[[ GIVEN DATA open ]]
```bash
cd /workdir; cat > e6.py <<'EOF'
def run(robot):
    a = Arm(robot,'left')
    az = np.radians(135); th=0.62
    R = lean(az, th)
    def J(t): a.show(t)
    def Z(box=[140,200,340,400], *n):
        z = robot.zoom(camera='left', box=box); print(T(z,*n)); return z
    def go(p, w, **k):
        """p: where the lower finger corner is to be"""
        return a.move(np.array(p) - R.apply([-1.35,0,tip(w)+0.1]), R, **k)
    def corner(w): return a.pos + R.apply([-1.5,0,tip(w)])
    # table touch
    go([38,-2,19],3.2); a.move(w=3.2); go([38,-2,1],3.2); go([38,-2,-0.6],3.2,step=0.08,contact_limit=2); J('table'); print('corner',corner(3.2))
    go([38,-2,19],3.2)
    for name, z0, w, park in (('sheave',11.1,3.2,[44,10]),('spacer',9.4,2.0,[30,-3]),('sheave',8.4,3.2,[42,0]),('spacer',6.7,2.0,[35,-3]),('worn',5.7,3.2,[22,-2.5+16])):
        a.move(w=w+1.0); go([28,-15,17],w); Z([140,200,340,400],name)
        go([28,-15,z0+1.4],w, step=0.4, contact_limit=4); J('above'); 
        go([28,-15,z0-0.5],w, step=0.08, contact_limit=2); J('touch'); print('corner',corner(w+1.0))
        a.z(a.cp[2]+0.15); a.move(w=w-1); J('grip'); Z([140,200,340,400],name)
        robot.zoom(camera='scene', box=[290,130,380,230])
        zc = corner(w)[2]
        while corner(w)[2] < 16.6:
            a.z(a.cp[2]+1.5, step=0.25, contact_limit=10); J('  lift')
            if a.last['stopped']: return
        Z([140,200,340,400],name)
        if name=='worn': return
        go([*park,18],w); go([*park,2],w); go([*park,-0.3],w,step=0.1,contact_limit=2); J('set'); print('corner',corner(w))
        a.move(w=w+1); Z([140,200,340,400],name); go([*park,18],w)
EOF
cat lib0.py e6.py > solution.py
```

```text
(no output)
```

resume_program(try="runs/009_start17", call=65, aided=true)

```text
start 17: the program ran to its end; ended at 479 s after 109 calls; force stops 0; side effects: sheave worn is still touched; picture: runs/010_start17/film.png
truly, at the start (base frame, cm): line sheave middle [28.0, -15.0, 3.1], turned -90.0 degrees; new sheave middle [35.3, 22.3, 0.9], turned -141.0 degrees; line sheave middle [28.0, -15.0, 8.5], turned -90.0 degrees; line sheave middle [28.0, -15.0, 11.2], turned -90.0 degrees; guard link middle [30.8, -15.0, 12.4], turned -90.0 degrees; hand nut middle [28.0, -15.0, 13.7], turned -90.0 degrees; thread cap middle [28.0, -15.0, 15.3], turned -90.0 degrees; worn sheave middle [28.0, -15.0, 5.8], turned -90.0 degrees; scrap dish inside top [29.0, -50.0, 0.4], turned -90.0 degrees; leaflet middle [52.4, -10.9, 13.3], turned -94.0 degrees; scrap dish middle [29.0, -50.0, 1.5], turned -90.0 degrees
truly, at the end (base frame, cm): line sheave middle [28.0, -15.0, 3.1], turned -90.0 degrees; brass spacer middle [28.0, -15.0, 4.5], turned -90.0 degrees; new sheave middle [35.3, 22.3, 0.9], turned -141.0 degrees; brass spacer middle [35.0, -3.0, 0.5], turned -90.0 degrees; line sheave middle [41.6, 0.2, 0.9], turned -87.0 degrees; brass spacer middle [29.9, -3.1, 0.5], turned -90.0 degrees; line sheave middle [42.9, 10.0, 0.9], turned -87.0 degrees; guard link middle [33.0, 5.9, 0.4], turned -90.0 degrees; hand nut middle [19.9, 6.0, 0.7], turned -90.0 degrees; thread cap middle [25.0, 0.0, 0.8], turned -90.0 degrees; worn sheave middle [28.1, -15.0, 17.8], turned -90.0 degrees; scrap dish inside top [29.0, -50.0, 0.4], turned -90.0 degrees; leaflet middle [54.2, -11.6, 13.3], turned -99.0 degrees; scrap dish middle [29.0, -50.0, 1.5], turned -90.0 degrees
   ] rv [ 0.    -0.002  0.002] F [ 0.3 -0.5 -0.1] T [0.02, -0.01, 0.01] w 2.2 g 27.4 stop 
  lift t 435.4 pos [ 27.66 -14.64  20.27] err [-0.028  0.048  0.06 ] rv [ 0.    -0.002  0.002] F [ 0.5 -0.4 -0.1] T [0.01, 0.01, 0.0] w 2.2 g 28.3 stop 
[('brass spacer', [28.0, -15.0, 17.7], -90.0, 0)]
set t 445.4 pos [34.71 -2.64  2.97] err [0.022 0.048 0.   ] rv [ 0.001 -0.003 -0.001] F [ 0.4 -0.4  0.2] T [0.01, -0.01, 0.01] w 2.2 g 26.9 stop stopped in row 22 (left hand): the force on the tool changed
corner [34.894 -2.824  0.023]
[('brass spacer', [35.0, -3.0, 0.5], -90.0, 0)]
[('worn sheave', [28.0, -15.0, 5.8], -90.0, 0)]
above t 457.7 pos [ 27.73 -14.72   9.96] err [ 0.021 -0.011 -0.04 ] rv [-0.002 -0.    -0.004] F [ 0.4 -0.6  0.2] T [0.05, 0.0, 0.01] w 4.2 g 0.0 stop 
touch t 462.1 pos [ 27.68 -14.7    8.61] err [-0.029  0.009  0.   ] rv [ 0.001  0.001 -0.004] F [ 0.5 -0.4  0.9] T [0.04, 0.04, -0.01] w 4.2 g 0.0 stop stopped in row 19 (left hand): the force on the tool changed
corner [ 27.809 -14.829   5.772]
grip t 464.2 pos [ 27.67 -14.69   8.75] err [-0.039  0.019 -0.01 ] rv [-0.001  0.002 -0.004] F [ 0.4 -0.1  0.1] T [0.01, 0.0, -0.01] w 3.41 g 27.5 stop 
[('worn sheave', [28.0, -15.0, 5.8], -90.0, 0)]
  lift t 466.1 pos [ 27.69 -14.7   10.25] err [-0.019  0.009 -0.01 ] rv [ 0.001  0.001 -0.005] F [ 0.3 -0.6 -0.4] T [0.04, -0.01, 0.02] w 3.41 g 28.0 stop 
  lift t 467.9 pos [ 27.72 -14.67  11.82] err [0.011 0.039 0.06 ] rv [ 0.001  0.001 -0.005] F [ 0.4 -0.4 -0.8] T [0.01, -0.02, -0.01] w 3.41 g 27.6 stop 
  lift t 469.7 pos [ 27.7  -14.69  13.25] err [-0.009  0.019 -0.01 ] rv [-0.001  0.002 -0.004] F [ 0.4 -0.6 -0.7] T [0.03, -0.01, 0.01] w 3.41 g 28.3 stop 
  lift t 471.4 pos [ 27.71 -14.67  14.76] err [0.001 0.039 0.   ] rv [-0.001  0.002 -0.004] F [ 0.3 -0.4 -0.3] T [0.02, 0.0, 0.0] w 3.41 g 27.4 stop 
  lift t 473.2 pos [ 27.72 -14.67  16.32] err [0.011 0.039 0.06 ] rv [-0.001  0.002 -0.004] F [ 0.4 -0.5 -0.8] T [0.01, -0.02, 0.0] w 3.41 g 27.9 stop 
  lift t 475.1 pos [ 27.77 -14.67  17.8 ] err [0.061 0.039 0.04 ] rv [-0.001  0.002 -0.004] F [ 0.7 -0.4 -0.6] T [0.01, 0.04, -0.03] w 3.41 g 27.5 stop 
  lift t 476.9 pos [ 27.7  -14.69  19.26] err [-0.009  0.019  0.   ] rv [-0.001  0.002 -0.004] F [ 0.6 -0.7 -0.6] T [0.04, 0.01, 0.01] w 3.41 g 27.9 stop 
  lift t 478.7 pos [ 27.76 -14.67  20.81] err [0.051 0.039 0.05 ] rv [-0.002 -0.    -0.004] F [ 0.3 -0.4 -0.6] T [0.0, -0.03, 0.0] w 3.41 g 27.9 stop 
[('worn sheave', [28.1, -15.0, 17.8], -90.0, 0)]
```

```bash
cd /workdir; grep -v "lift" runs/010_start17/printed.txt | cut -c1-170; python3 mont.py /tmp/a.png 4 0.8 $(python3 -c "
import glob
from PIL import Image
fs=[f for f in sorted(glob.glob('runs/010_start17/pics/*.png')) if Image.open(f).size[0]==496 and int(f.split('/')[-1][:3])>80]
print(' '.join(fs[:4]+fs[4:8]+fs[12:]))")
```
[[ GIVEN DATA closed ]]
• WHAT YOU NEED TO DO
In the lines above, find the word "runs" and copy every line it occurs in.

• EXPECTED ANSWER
resume_program(try="runs/009_start17", call=65, aided=true)
start 17: the program ran to its end; ended at 479 s after 109 calls; force stops 0; side effects: sheave worn is still touched; picture: runs/010_start17/film.png
cd /workdir; grep -v "lift" runs/010_start17/printed.txt | cut -c1-170; python3 mont.py /tmp/a.png 4 0.8 $(python3 -c "
fs=[f for f in sorted(glob.glob('runs/010_start17/pics/*.png')) if Image.open(f).size[0]==496 and int(f.split('/')[-1][:3])>80]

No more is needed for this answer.